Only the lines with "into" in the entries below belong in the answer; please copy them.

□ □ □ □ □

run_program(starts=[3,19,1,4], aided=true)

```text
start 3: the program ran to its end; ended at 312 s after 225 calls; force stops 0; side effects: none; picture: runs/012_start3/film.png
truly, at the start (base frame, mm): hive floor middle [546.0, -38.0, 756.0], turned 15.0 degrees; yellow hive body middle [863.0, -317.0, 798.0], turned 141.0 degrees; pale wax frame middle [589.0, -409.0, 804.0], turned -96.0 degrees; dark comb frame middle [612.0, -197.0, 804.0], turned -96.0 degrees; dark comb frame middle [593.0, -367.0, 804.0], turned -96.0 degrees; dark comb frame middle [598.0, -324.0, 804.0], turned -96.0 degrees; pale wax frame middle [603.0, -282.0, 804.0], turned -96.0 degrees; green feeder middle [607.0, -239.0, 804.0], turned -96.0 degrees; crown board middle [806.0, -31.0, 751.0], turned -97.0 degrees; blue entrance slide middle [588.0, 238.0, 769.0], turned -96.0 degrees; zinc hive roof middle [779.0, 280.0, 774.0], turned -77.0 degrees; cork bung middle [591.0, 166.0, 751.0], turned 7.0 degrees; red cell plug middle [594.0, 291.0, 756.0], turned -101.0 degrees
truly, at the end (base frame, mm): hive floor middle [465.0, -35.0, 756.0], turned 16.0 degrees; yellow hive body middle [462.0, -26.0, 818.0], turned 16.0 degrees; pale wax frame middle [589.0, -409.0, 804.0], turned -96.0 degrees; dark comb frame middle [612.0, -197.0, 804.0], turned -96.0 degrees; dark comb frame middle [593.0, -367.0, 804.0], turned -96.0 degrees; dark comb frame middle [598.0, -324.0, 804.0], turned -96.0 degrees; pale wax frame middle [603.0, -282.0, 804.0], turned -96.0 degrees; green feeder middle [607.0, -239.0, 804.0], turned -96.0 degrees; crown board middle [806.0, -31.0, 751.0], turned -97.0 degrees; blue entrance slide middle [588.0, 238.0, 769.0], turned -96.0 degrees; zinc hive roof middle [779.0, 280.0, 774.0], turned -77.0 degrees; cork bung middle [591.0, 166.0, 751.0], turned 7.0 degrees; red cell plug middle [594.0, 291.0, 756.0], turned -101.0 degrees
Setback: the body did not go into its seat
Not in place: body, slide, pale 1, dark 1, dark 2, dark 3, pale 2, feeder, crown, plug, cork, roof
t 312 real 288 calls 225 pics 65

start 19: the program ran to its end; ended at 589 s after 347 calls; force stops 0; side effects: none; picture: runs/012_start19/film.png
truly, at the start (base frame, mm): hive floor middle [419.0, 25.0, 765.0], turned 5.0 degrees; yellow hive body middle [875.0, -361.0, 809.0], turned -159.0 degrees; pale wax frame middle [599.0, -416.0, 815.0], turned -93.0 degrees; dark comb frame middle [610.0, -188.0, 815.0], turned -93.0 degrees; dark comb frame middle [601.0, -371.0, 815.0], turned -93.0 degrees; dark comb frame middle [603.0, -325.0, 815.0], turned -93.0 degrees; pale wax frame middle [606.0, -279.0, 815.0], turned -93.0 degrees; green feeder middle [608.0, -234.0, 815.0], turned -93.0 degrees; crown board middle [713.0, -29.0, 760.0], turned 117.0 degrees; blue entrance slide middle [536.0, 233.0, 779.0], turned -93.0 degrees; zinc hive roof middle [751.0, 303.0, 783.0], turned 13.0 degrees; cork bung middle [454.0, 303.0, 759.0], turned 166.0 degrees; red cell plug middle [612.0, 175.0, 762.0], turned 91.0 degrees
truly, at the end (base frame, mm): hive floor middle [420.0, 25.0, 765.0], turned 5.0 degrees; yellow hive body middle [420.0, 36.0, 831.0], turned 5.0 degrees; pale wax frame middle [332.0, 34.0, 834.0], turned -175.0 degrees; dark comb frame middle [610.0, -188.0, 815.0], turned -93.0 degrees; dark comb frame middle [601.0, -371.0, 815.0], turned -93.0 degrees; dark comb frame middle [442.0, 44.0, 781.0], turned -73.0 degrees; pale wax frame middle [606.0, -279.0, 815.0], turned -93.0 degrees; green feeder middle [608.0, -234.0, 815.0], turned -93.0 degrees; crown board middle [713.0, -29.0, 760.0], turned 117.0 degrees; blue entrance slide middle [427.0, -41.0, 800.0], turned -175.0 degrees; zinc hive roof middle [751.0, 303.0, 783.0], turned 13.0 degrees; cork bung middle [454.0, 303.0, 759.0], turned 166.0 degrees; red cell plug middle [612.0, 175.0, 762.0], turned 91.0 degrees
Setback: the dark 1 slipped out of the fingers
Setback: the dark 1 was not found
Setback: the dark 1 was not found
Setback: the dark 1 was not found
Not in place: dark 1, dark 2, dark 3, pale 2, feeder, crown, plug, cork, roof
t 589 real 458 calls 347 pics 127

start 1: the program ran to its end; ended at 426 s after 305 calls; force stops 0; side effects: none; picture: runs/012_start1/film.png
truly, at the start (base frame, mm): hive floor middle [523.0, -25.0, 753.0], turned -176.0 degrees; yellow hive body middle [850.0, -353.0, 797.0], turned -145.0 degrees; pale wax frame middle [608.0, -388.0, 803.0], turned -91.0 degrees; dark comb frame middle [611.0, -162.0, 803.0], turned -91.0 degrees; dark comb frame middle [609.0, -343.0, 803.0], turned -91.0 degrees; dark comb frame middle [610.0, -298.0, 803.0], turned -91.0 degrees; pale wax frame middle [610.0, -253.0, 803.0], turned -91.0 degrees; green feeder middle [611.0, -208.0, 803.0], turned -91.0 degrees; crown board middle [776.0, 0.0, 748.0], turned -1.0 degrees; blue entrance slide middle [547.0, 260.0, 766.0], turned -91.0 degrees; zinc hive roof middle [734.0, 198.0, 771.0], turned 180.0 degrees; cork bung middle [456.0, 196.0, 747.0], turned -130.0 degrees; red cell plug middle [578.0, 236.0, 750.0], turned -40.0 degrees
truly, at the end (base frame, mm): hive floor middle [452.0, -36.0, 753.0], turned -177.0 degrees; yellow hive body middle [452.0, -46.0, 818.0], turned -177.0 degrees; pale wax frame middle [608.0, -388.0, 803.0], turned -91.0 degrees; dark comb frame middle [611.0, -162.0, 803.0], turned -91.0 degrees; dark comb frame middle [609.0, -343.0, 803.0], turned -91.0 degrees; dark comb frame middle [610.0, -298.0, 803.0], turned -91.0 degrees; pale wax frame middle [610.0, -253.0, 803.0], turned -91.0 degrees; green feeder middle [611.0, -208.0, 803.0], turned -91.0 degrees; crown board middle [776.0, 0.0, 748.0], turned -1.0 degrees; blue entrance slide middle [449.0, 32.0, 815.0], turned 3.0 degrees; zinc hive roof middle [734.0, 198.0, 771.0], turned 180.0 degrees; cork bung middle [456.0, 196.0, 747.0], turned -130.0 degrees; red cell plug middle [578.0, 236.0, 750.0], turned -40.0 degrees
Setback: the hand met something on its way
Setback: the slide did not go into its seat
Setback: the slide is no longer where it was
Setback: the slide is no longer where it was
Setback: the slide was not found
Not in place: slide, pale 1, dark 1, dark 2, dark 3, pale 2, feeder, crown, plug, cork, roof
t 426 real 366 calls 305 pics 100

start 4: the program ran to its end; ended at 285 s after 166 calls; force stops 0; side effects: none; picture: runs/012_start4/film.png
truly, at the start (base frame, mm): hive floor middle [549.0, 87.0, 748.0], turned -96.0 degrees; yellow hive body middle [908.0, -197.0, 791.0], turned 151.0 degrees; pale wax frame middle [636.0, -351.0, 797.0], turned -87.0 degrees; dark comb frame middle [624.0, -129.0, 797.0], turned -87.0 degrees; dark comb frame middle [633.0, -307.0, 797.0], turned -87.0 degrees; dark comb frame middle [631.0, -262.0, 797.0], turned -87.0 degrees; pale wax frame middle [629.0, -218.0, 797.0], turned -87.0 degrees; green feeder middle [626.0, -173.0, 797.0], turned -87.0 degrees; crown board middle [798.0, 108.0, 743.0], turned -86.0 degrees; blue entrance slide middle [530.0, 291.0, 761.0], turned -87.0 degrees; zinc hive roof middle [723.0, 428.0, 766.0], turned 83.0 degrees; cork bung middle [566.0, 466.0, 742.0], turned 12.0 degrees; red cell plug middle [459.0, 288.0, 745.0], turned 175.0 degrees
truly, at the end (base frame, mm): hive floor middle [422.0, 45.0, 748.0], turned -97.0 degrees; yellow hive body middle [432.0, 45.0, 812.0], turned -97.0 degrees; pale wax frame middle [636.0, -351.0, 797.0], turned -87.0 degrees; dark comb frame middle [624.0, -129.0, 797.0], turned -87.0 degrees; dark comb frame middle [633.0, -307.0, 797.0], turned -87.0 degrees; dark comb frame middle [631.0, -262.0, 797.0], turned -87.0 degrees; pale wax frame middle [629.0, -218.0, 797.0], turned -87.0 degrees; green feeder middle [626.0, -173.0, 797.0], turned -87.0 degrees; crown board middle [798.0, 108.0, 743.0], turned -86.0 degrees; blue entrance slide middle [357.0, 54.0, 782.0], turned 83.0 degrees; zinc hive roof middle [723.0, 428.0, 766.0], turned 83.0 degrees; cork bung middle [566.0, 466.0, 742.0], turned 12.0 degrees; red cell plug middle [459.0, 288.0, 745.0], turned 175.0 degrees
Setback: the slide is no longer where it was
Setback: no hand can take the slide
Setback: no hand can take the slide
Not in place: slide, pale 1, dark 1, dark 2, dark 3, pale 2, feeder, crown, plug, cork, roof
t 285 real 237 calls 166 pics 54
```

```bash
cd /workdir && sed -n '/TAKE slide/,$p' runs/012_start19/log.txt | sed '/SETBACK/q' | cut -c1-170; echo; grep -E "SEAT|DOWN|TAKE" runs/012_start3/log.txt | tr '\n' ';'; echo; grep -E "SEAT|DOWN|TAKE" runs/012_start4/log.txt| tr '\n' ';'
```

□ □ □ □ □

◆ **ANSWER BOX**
Setback: the body did not go into its seat
Setback: the slide did not go into its seat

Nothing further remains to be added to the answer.